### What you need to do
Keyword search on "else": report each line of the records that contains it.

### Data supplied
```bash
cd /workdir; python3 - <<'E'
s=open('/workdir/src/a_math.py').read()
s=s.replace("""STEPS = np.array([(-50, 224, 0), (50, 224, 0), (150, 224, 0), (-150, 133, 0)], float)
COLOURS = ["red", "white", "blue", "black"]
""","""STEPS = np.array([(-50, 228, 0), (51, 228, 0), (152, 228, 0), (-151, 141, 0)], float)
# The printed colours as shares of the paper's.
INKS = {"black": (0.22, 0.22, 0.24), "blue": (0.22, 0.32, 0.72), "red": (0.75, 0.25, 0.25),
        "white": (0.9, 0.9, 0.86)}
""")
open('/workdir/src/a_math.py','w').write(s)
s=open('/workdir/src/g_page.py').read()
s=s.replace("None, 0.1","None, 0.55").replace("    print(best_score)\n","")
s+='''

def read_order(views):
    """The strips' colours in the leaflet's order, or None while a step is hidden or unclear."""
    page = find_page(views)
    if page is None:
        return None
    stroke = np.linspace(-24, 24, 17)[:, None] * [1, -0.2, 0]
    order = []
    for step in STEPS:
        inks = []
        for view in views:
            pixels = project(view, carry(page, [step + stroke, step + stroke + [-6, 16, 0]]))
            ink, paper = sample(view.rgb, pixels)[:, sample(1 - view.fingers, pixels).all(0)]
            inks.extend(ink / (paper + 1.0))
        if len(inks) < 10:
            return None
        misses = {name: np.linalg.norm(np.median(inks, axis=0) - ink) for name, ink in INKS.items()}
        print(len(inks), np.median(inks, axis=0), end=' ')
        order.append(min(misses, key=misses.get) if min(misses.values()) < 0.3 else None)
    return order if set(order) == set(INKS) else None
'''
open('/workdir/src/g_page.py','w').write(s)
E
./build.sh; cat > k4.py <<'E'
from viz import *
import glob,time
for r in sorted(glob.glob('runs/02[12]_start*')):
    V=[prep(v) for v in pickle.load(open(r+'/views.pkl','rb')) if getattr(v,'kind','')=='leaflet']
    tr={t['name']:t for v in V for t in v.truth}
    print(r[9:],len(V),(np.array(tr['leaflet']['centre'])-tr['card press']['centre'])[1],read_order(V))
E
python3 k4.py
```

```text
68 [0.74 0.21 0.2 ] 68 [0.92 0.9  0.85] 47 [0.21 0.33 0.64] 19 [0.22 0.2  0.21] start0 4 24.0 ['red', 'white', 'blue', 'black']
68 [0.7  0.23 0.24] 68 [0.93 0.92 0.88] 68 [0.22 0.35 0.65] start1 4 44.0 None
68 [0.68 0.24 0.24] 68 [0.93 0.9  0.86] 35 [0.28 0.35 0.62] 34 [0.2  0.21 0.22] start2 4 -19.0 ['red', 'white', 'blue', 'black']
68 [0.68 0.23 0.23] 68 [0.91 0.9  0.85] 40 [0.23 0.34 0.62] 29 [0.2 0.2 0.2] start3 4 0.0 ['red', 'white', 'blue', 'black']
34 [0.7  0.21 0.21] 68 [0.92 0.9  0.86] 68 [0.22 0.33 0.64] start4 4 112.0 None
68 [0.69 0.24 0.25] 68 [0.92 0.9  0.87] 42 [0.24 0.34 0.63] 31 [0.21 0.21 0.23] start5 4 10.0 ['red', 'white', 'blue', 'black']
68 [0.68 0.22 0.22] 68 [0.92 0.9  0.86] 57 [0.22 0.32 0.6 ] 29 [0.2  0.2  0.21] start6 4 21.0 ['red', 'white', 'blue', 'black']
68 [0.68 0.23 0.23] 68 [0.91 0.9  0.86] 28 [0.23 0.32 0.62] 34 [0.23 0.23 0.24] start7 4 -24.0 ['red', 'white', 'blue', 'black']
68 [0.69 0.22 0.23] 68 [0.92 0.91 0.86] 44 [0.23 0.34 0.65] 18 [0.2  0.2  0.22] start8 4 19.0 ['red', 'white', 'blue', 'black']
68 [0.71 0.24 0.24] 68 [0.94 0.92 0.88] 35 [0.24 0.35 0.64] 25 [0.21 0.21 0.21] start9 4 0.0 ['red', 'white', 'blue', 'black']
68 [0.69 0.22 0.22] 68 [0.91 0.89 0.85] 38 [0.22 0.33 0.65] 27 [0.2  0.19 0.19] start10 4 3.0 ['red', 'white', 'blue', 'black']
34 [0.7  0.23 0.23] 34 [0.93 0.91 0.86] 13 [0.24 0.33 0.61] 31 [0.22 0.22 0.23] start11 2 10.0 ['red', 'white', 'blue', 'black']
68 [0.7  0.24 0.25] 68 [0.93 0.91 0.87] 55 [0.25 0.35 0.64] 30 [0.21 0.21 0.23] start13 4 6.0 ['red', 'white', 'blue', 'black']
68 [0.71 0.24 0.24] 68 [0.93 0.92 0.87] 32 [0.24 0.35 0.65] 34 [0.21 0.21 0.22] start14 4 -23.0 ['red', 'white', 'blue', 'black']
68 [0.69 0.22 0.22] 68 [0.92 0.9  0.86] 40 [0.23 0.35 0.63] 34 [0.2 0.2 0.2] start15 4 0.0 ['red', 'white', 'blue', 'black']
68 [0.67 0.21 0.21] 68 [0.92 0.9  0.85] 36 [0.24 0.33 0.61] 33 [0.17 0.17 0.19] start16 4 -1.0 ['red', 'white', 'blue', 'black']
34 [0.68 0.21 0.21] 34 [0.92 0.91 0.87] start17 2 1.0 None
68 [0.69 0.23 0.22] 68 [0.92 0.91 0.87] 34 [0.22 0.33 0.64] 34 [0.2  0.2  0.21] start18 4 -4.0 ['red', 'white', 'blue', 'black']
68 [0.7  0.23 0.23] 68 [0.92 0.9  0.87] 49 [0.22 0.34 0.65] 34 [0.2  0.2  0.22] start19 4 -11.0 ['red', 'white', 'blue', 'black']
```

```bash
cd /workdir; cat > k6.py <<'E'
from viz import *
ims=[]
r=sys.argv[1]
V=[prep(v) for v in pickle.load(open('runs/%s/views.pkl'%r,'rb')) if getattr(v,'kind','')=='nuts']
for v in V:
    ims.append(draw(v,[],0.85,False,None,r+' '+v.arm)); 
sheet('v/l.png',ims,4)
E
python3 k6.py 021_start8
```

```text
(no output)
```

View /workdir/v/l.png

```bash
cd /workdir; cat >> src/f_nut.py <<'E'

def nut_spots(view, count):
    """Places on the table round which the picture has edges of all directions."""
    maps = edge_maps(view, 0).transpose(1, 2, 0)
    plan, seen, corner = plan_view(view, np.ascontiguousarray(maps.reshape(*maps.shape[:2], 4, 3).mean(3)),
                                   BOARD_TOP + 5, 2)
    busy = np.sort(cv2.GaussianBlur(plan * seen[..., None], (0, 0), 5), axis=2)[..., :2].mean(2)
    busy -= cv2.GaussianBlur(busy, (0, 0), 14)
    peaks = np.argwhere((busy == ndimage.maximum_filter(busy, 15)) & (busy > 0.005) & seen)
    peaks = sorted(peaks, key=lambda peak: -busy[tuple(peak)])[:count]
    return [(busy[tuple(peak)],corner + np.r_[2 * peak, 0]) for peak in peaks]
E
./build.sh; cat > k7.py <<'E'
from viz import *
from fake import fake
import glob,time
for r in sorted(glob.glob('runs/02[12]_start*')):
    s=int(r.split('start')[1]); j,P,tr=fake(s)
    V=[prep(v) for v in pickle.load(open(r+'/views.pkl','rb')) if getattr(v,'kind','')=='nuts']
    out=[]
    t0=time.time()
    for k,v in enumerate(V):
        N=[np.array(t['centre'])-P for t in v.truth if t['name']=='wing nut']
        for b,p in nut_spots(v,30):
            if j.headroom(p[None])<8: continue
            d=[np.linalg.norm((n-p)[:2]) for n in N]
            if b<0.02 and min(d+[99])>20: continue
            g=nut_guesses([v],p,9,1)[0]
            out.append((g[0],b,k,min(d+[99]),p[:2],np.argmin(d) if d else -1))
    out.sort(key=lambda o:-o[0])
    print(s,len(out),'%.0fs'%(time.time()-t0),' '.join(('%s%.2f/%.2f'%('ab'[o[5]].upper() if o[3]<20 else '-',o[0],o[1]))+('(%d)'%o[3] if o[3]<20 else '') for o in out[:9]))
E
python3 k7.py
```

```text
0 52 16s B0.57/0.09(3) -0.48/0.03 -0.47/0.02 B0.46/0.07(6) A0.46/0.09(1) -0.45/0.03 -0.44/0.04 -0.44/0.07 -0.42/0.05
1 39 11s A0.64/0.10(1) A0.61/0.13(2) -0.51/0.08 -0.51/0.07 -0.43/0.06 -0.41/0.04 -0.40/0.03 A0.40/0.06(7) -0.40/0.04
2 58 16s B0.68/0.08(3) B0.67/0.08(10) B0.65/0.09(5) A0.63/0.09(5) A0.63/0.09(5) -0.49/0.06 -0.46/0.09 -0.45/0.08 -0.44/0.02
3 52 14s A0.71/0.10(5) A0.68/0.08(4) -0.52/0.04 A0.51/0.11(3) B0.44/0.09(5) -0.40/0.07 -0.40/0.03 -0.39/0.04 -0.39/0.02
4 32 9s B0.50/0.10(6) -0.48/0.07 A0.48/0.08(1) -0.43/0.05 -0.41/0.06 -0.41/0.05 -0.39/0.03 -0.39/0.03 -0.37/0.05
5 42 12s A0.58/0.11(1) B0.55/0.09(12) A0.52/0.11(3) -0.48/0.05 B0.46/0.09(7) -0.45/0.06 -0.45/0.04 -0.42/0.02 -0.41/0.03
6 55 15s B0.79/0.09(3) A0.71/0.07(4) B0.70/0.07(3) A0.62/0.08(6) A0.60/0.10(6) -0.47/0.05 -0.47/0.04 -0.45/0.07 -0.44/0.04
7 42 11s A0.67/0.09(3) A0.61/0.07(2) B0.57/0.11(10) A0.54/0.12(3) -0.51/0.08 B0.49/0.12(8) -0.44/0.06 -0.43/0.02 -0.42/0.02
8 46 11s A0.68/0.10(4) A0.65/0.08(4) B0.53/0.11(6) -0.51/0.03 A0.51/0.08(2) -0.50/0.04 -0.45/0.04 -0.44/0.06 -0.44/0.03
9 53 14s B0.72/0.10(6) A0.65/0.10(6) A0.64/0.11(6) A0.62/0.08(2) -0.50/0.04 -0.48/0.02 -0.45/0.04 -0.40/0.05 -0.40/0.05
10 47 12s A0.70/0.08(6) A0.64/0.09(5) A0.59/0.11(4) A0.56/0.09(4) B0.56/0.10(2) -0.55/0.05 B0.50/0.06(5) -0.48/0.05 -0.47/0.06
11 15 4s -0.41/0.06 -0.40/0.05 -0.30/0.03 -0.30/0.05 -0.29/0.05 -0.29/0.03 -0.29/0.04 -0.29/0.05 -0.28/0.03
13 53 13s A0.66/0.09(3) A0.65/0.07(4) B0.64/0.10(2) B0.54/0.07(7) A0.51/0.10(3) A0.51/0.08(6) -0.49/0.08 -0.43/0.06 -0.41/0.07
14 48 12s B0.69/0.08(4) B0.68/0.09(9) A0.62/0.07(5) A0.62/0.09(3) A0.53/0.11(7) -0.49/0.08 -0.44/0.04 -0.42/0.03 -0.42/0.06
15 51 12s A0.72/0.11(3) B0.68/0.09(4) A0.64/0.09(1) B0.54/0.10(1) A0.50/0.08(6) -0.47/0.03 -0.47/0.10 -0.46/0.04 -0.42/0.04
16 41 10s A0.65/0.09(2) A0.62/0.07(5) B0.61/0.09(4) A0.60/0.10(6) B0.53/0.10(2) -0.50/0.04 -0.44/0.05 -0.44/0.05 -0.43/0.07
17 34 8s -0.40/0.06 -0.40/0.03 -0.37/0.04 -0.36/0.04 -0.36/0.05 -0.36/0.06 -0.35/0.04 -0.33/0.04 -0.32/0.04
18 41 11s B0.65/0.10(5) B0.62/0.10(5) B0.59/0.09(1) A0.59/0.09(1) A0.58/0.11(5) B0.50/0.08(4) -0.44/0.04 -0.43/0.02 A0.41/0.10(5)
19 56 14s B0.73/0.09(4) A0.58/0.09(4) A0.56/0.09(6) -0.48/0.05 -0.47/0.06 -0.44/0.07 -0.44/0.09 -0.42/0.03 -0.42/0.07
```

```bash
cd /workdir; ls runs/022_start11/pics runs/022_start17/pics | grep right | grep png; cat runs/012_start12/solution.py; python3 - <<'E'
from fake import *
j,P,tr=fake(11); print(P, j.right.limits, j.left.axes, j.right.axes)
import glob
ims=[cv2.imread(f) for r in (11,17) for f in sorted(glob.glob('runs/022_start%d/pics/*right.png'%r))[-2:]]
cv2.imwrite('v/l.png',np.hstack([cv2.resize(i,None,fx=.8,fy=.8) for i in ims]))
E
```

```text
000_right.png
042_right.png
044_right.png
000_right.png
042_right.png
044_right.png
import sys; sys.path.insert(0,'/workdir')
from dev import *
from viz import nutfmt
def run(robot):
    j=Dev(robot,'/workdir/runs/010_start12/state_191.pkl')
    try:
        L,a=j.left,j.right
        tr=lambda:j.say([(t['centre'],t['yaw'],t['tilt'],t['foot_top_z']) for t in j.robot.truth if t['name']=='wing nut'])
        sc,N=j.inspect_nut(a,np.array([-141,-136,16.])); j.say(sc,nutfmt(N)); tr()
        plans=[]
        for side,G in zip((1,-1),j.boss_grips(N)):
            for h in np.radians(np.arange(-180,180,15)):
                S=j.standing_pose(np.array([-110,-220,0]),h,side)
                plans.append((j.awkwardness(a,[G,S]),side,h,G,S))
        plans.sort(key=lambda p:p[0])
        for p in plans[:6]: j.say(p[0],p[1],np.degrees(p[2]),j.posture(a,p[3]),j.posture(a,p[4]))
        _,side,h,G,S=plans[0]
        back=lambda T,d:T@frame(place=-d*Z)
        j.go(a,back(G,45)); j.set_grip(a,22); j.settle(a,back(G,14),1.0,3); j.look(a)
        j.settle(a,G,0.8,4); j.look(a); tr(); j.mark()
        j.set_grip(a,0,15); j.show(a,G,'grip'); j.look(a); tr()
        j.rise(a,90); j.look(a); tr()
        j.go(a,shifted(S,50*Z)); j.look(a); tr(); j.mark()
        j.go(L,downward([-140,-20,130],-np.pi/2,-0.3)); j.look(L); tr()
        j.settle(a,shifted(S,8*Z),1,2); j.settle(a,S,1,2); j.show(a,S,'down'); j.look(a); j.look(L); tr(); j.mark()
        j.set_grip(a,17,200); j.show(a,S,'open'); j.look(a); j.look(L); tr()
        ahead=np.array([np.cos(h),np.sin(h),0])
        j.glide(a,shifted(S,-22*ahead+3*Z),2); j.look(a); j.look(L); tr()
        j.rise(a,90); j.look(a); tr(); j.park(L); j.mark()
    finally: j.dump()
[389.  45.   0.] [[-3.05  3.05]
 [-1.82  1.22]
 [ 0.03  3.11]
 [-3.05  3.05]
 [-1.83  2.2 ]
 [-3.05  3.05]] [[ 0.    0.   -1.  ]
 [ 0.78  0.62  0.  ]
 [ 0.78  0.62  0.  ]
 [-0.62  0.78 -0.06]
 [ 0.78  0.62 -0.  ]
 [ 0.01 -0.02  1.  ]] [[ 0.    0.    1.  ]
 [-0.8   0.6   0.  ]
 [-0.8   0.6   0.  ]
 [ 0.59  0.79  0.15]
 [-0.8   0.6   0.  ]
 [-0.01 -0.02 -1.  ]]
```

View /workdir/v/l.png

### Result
        order.append(min(misses, key=misses.get) if min(misses.values()) < 0.3 else None)
    return order if set(order) == set(INKS) else None
            out.append((g[0],b,k,min(d+[99]),p[:2],np.argmin(d) if d else -1))
    print(s,len(out),'%.0fs'%(time.time()-t0),' '.join(('%s%.2f/%.2f'%('ab'[o[5]].upper() if o[3]<20 else '-',o[0],o[1]))+('(%d)'%o[3] if o[3]<20 else '') for o in out[:9]))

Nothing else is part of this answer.